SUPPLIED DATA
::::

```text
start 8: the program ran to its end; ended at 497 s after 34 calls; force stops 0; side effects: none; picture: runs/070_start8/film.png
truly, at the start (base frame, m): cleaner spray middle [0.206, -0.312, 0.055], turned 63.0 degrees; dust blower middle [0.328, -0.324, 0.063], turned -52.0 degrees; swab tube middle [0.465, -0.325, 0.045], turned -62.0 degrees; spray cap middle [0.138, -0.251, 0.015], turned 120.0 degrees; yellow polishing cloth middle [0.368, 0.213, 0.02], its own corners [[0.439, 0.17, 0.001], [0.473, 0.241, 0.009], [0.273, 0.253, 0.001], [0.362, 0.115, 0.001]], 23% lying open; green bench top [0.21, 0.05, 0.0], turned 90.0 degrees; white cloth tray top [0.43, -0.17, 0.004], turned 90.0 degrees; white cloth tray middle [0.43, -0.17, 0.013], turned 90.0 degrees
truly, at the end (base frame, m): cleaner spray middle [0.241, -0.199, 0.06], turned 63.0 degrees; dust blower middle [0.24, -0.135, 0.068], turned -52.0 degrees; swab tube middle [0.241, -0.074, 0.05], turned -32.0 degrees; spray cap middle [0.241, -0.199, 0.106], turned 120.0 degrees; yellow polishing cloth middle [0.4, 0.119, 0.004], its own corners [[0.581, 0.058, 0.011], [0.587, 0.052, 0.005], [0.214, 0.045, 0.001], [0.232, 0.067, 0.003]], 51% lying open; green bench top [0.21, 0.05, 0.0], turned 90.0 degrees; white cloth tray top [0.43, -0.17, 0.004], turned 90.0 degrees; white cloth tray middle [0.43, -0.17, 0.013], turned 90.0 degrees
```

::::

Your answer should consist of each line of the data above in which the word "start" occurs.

start 8: the program ran to its end; ended at 497 s after 34 calls; force stops 0; side effects: none; picture: runs/070_start8/film.png
truly, at the start (base frame, m): cleaner spray middle [0.206, -0.312, 0.055], turned 63.0 degrees; dust blower middle [0.328, -0.324, 0.063], turned -52.0 degrees; swab tube middle [0.465, -0.325, 0.045], turned -62.0 degrees; spray cap middle [0.138, -0.251, 0.015], turned 120.0 degrees; yellow polishing cloth middle [0.368, 0.213, 0.02], its own corners [[0.439, 0.17, 0.001], [0.473, 0.241, 0.009], [0.273, 0.253, 0.001], [0.362, 0.115, 0.001]], 23% lying open; green bench top [0.21, 0.05, 0.0], turned 90.0 degrees; white cloth tray top [0.43, -0.17, 0.004], turned 90.0 degrees; white cloth tray middle [0.43, -0.17, 0.013], turned 90.0 degrees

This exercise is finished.